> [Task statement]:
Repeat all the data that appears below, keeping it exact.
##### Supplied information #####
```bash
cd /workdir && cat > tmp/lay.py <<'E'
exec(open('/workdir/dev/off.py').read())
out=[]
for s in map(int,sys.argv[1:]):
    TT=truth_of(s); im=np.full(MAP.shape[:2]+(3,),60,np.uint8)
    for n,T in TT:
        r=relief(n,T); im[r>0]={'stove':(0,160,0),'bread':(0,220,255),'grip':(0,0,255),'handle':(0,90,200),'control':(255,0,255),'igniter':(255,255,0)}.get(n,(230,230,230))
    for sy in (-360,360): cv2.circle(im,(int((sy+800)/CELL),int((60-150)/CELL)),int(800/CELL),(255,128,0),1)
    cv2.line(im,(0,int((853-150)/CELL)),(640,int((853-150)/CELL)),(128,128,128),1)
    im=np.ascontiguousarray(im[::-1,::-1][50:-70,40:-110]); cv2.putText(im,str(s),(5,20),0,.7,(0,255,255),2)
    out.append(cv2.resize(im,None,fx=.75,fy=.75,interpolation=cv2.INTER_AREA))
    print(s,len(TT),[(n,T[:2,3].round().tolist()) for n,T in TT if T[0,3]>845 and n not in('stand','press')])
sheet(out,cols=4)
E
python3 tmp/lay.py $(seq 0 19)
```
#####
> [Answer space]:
```bash
cd /workdir && cat > tmp/lay.py <<'E'
exec(open('/workdir/dev/off.py').read())
out=[]
for s in map(int,sys.argv[1:]):
    TT=truth_of(s); im=np.full(MAP.shape[:2]+(3,),60,np.uint8)
    for n,T in TT:
        r=relief(n,T); im[r>0]={'stove':(0,160,0),'bread':(0,220,255),'grip':(0,0,255),'handle':(0,90,200),'control':(255,0,255),'igniter':(255,255,0)}.get(n,(230,230,230))
    for sy in (-360,360): cv2.circle(im,(int((sy+800)/CELL),int((60-150)/CELL)),int(800/CELL),(255,128,0),1)
    cv2.line(im,(0,int((853-150)/CELL)),(640,int((853-150)/CELL)),(128,128,128),1)
    im=np.ascontiguousarray(im[::-1,::-1][50:-70,40:-110]); cv2.putText(im,str(s),(5,20),0,.7,(0,255,255),2)
    out.append(cv2.resize(im,None,fx=.75,fy=.75,interpolation=cv2.INTER_AREA))
    print(s,len(TT),[(n,T[:2,3].round().tolist()) for n,T in TT if T[0,3]>845 and n not in('stand','press')])
sheet(out,cols=4)
E
python3 tmp/lay.py $(seq 0 19)
```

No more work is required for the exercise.